(1)法人税の税務調査における非違(誤り)の指摘割合
日本の法人数は約295万社で毎年の実地調査件数は59千件です。
そのため税務調査の確率は約2%で、50社に1社の割合で毎年税務調査を受けていることになります。
そして、税務調査を受けて誤りを指摘された割合は約76%に及び、4社に3社の割合で誤っていることになります。
税務調査における不正発見割合(脱税など)は約22%となっています。5社に1社の割合で仮装隠ぺい事実が認められたことになりますが、実感として多いと感じる方もいらっしゃると思います。
税務署が事前に資料情報等から不正計算を行っている会社の情報を収集していることが伺えます。
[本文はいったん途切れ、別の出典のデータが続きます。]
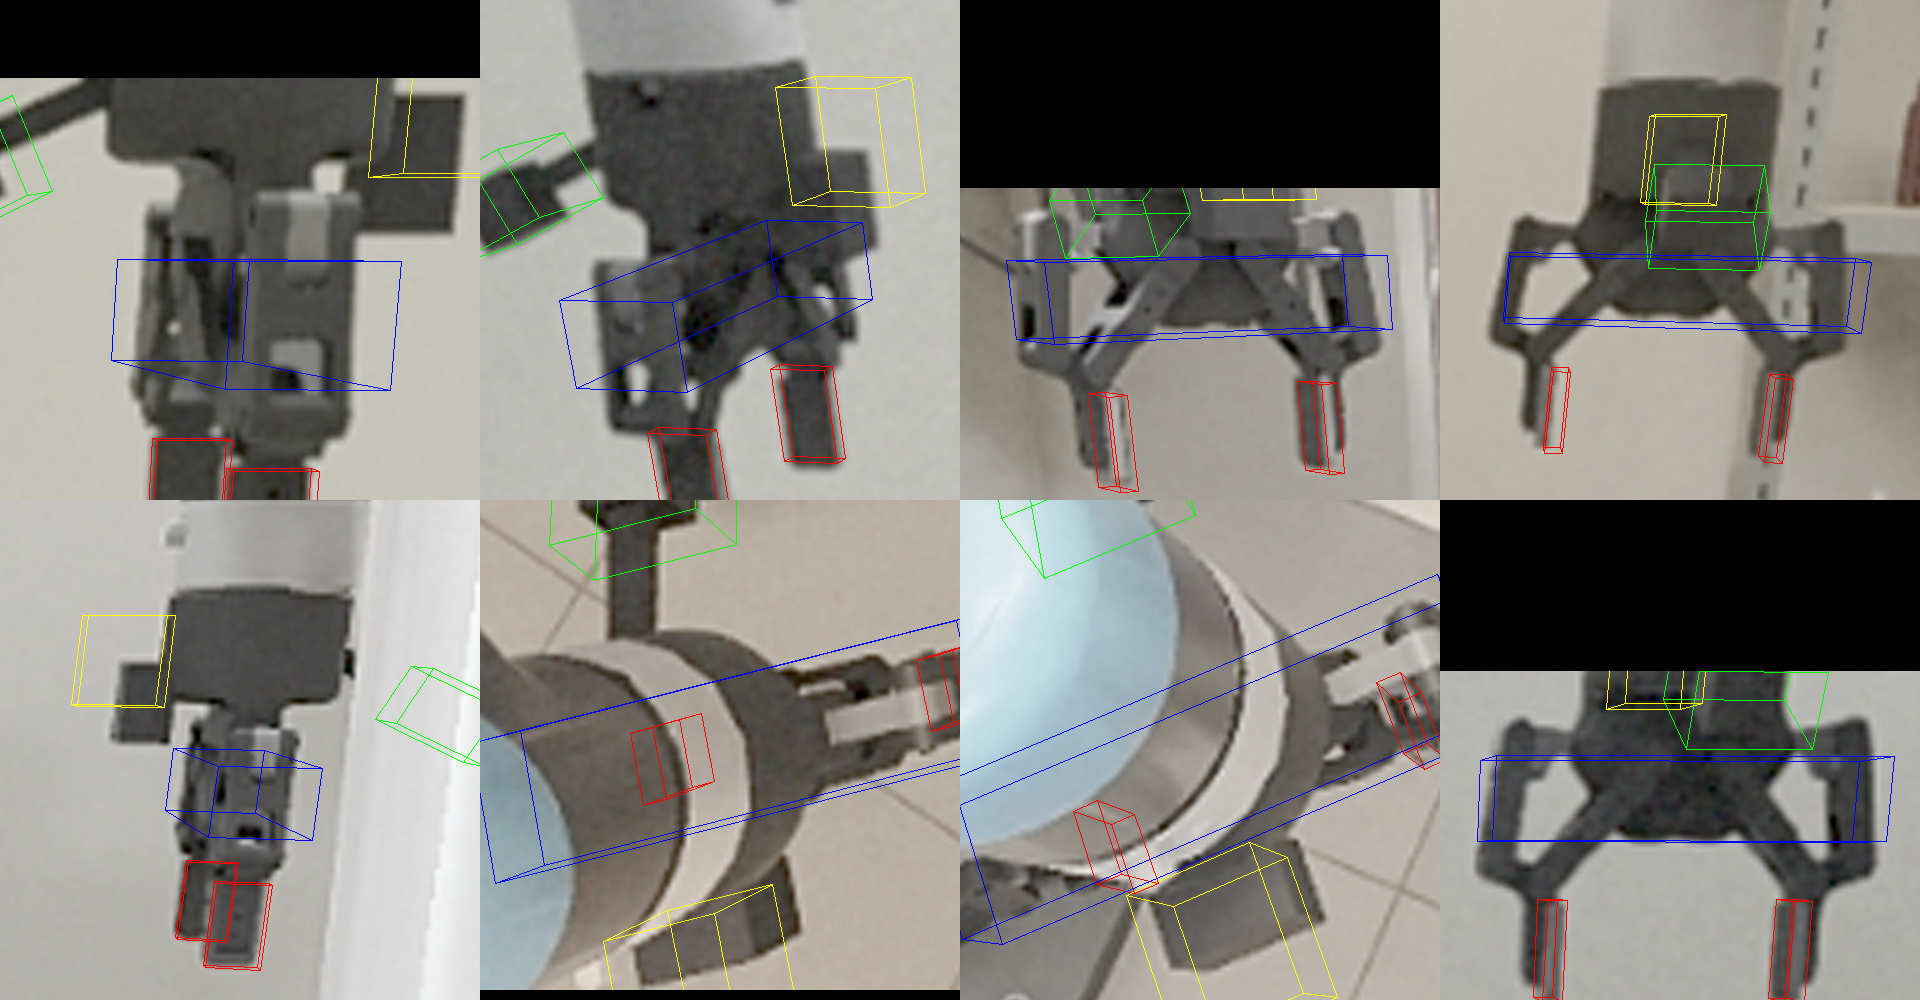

不正計算は加算税の負担が重くなるだけでなく、不正計算を行ったという事実が税務署に残り、今後、税務調査を受ける頻度が高くなります。
なお消費税の税務調査における非違割合は約60%、不正発見割合は約19%となっています。
(2)不正発見割合の多い業種
国税庁が公表した法人税等の調査事績の概要によると不正発見割合の高い業種として下記の10が挙げられています。
順位と不正発見割合・・・第1位バー・クラブ59.0%、第2位その他の飲食42.3%、第3位外国料理38.8%、第4位土木工事31.5%、第5位美容30.8%、第6位一般土木建築工事29.5%、第7位職別土木建築工事29.5%、第8位廃棄物処理29.2%、第9位船舶28.8%、第10位その他の道路貨物運送28.8%
(3)税務調査の選定対象になりやすい会社
・事業規模が大きい・・・売上が1億円を超えると税務調査に来る印象があります。
・利益が多くでている・・・税務調査官は調査により非違を見つけると評価につながります。そのため、非違を見つけ追徴税額が見込める会社を選定する傾向があります。
・過去に指摘を受けている・・・過去に重加算税などを受けていると定期的に来ることが想定されます。
・売上が増加しているが利益が少ない・・・同業種に比べて、原価率が高いと不正を疑われます。
・申告内容に不審点がある、リークがあった・・・税務署は職権で会社の通帳を見ることができます。通帳への売上入金額と申告内容にズレがある場合には、調査対象になります。
(4)KSKシステムとは
国税庁は、国税総合管理システム(KSKシステム)を導入して、全国の国税局と税務署をネットワークで結び、申告・納税の事績や各種の情報を入力し、コンピュータシステムにより一元的に管理しています。
このKSKシステムによる分析は税務調査や滞納整理に活用されます。もちろん、長期間未接触、好況業種、現金取引業種、マスコミ等で注目されている業種、課税当局が特に調査が必要と判断した業種等については、税務調査の対象に選定されやすいわけですが、システムが「異常値」を検知した場合にも、税務調査の対象法人として選定されやすくなります。
長期間、税務調査が行われない法人がある一方で、頻繁に税務調査が行われる法人があるのは、システムにより異常値が検知された可能性が高いからと考えられます。
例えば、同業他社と比較して、売上高伸び率や経常利益伸び率が低調である、同規模同業種に比して目立つ数値がある、また、売上、仕入、期末棚卸高、外注費、交際費等が著しく変動している等の場合には、システムが異常値を検知することになります。
システムが検知する「異常値」を作らないためにも、日ごろの経理業務においては月次試算表等の確認作業を欠かさないようにすることが大切になります。